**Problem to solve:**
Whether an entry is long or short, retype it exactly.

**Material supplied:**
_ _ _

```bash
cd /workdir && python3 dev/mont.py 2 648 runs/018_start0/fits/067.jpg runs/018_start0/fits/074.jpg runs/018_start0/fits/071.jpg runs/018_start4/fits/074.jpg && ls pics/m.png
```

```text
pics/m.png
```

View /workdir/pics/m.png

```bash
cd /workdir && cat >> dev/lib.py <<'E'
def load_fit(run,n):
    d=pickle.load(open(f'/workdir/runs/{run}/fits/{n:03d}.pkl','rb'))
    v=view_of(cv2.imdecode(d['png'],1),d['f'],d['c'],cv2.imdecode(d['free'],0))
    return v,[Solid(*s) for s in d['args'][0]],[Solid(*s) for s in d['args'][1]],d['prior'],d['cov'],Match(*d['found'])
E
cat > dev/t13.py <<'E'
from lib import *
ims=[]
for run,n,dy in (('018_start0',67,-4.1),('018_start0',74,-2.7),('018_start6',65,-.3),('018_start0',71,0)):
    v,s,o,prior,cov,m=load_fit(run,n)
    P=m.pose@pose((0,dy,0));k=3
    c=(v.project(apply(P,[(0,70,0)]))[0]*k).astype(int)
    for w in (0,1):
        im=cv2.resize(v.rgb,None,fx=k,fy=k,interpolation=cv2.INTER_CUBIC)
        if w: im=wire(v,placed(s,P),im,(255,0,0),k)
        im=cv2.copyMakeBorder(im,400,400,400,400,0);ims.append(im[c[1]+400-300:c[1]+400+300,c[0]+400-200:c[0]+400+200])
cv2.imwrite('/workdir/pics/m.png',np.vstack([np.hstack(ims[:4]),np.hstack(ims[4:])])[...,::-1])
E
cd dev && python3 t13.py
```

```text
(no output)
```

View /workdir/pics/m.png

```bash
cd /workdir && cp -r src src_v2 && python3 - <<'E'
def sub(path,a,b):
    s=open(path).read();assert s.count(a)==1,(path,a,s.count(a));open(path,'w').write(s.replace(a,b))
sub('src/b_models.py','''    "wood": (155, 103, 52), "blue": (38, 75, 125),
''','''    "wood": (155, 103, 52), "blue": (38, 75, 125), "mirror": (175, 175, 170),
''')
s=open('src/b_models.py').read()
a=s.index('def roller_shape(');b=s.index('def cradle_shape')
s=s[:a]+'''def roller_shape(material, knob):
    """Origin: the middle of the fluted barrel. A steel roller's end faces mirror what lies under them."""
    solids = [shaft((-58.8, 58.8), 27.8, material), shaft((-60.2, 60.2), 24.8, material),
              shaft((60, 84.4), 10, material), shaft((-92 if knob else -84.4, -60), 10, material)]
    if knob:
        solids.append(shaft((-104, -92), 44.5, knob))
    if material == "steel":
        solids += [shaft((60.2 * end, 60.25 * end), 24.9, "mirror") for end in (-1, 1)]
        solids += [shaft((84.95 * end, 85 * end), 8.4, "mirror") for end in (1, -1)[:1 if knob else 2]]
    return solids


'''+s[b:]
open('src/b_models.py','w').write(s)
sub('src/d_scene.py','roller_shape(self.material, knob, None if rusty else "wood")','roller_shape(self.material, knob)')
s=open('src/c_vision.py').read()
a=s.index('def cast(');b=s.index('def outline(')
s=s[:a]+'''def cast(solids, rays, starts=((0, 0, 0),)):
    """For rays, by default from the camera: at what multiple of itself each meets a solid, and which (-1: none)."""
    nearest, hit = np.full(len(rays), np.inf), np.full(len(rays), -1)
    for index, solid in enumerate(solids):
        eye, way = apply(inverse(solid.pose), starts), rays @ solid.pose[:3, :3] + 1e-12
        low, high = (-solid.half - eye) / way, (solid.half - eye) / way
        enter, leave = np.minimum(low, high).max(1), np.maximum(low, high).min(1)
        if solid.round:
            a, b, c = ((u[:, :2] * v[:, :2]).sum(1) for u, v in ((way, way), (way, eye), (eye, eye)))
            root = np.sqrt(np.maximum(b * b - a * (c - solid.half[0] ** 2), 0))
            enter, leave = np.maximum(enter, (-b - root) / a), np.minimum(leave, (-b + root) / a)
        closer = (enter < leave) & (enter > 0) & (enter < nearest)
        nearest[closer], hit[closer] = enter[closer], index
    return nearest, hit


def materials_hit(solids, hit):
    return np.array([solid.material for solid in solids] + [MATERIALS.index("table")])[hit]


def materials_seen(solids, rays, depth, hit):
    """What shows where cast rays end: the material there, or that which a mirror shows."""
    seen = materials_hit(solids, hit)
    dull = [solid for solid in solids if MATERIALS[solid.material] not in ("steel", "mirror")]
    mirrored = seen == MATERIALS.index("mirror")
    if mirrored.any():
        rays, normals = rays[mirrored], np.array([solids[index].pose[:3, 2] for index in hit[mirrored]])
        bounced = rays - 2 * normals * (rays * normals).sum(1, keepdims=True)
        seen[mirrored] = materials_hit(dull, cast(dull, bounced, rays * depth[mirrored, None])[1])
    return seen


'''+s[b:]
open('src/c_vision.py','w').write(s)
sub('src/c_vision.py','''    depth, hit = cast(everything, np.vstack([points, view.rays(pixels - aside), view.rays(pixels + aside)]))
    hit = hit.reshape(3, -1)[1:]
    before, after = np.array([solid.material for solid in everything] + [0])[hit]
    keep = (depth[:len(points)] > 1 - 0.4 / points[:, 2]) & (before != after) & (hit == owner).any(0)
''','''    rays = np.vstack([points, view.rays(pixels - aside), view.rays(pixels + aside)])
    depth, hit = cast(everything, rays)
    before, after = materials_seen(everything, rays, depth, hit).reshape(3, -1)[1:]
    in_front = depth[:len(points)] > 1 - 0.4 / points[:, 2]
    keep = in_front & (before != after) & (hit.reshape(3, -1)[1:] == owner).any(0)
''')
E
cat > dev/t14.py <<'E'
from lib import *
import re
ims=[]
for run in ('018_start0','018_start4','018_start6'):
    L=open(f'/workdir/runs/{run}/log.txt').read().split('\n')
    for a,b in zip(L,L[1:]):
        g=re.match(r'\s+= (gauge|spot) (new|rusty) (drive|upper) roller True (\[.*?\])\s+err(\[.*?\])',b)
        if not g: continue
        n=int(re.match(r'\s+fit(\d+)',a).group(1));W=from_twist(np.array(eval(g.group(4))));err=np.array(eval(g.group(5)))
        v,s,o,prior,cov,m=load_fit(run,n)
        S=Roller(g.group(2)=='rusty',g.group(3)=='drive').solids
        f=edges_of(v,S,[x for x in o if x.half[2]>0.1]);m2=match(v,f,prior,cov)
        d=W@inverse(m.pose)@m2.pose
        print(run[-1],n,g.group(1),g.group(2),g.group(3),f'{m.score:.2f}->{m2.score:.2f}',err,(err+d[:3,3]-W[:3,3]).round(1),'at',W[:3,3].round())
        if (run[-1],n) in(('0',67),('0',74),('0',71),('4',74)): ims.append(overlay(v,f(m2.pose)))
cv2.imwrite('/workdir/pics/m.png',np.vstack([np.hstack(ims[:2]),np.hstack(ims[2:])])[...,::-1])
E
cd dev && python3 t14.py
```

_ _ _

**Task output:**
```bash
cd /workdir && python3 dev/mont.py 2 648 runs/018_start0/fits/067.jpg runs/018_start0/fits/074.jpg runs/018_start0/fits/071.jpg runs/018_start4/fits/074.jpg && ls pics/m.png
```

```text
pics/m.png
```

View /workdir/pics/m.png

```bash
cd /workdir && cat >> dev/lib.py <<'E'
def load_fit(run,n):
    d=pickle.load(open(f'/workdir/runs/{run}/fits/{n:03d}.pkl','rb'))
    v=view_of(cv2.imdecode(d['png'],1),d['f'],d['c'],cv2.imdecode(d['free'],0))
    return v,[Solid(*s) for s in d['args'][0]],[Solid(*s) for s in d['args'][1]],d['prior'],d['cov'],Match(*d['found'])
E
cat > dev/t13.py <<'E'
from lib import *
ims=[]
for run,n,dy in (('018_start0',67,-4.1),('018_start0',74,-2.7),('018_start6',65,-.3),('018_start0',71,0)):
    v,s,o,prior,cov,m=load_fit(run,n)
    P=m.pose@pose((0,dy,0));k=3
    c=(v.project(apply(P,[(0,70,0)]))[0]*k).astype(int)
    for w in (0,1):
        im=cv2.resize(v.rgb,None,fx=k,fy=k,interpolation=cv2.INTER_CUBIC)
        if w: im=wire(v,placed(s,P),im,(255,0,0),k)
        im=cv2.copyMakeBorder(im,400,400,400,400,0);ims.append(im[c[1]+400-300:c[1]+400+300,c[0]+400-200:c[0]+400+200])
cv2.imwrite('/workdir/pics/m.png',np.vstack([np.hstack(ims[:4]),np.hstack(ims[4:])])[...,::-1])
E
cd dev && python3 t13.py
```

```text
(no output)
```

View /workdir/pics/m.png

```bash
cd /workdir && cp -r src src_v2 && python3 - <<'E'
def sub(path,a,b):
    s=open(path).read();assert s.count(a)==1,(path,a,s.count(a));open(path,'w').write(s.replace(a,b))
sub('src/b_models.py','''    "wood": (155, 103, 52), "blue": (38, 75, 125),
''','''    "wood": (155, 103, 52), "blue": (38, 75, 125), "mirror": (175, 175, 170),
''')
s=open('src/b_models.py').read()
a=s.index('def roller_shape(');b=s.index('def cradle_shape')
s=s[:a]+'''def roller_shape(material, knob):
    """Origin: the middle of the fluted barrel. A steel roller's end faces mirror what lies under them."""
    solids = [shaft((-58.8, 58.8), 27.8, material), shaft((-60.2, 60.2), 24.8, material),
              shaft((60, 84.4), 10, material), shaft((-92 if knob else -84.4, -60), 10, material)]
    if knob:
        solids.append(shaft((-104, -92), 44.5, knob))
    if material == "steel":
        solids += [shaft((60.2 * end, 60.25 * end), 24.9, "mirror") for end in (-1, 1)]
        solids += [shaft((84.95 * end, 85 * end), 8.4, "mirror") for end in (1, -1)[:1 if knob else 2]]
    return solids


'''+s[b:]
open('src/b_models.py','w').write(s)
sub('src/d_scene.py','roller_shape(self.material, knob, None if rusty else "wood")','roller_shape(self.material, knob)')
s=open('src/c_vision.py').read()
a=s.index('def cast(');b=s.index('def outline(')
s=s[:a]+'''def cast(solids, rays, starts=((0, 0, 0),)):
    """For rays, by default from the camera: at what multiple of itself each meets a solid, and which (-1: none)."""
    nearest, hit = np.full(len(rays), np.inf), np.full(len(rays), -1)
    for index, solid in enumerate(solids):
        eye, way = apply(inverse(solid.pose), starts), rays @ solid.pose[:3, :3] + 1e-12
        low, high = (-solid.half - eye) / way, (solid.half - eye) / way
        enter, leave = np.minimum(low, high).max(1), np.maximum(low, high).min(1)
        if solid.round:
            a, b, c = ((u[:, :2] * v[:, :2]).sum(1) for u, v in ((way, way), (way, eye), (eye, eye)))
            root = np.sqrt(np.maximum(b * b - a * (c - solid.half[0] ** 2), 0))
            enter, leave = np.maximum(enter, (-b - root) / a), np.minimum(leave, (-b + root) / a)
        closer = (enter < leave) & (enter > 0) & (enter < nearest)
        nearest[closer], hit[closer] = enter[closer], index
    return nearest, hit


def materials_hit(solids, hit):
    return np.array([solid.material for solid in solids] + [MATERIALS.index("table")])[hit]


def materials_seen(solids, rays, depth, hit):
    """What shows where cast rays end: the material there, or that which a mirror shows."""
    seen = materials_hit(solids, hit)
    dull = [solid for solid in solids if MATERIALS[solid.material] not in ("steel", "mirror")]
    mirrored = seen == MATERIALS.index("mirror")
    if mirrored.any():
        rays, normals = rays[mirrored], np.array([solids[index].pose[:3, 2] for index in hit[mirrored]])
        bounced = rays - 2 * normals * (rays * normals).sum(1, keepdims=True)
        seen[mirrored] = materials_hit(dull, cast(dull, bounced, rays * depth[mirrored, None])[1])
    return seen


'''+s[b:]
open('src/c_vision.py','w').write(s)
sub('src/c_vision.py','''    depth, hit = cast(everything, np.vstack([points, view.rays(pixels - aside), view.rays(pixels + aside)]))
    hit = hit.reshape(3, -1)[1:]
    before, after = np.array([solid.material for solid in everything] + [0])[hit]
    keep = (depth[:len(points)] > 1 - 0.4 / points[:, 2]) & (before != after) & (hit == owner).any(0)
''','''    rays = np.vstack([points, view.rays(pixels - aside), view.rays(pixels + aside)])
    depth, hit = cast(everything, rays)
    before, after = materials_seen(everything, rays, depth, hit).reshape(3, -1)[1:]
    in_front = depth[:len(points)] > 1 - 0.4 / points[:, 2]
    keep = in_front & (before != after) & (hit.reshape(3, -1)[1:] == owner).any(0)
''')
E
cat > dev/t14.py <<'E'
from lib import *
import re
ims=[]
for run in ('018_start0','018_start4','018_start6'):
    L=open(f'/workdir/runs/{run}/log.txt').read().split('\n')
    for a,b in zip(L,L[1:]):
        g=re.match(r'\s+= (gauge|spot) (new|rusty) (drive|upper) roller True (\[.*?\])\s+err(\[.*?\])',b)
        if not g: continue
        n=int(re.match(r'\s+fit(\d+)',a).group(1));W=from_twist(np.array(eval(g.group(4))));err=np.array(eval(g.group(5)))
        v,s,o,prior,cov,m=load_fit(run,n)
        S=Roller(g.group(2)=='rusty',g.group(3)=='drive').solids
        f=edges_of(v,S,[x for x in o if x.half[2]>0.1]);m2=match(v,f,prior,cov)
        d=W@inverse(m.pose)@m2.pose
        print(run[-1],n,g.group(1),g.group(2),g.group(3),f'{m.score:.2f}->{m2.score:.2f}',err,(err+d[:3,3]-W[:3,3]).round(1),'at',W[:3,3].round())
        if (run[-1],n) in(('0',67),('0',74),('0',71),('4',74)): ims.append(overlay(v,f(m2.pose)))
cv2.imwrite('/workdir/pics/m.png',np.vstack([np.hstack(ims[:2]),np.hstack(ims[2:])])[...,::-1])
E
cd dev && python3 t14.py
```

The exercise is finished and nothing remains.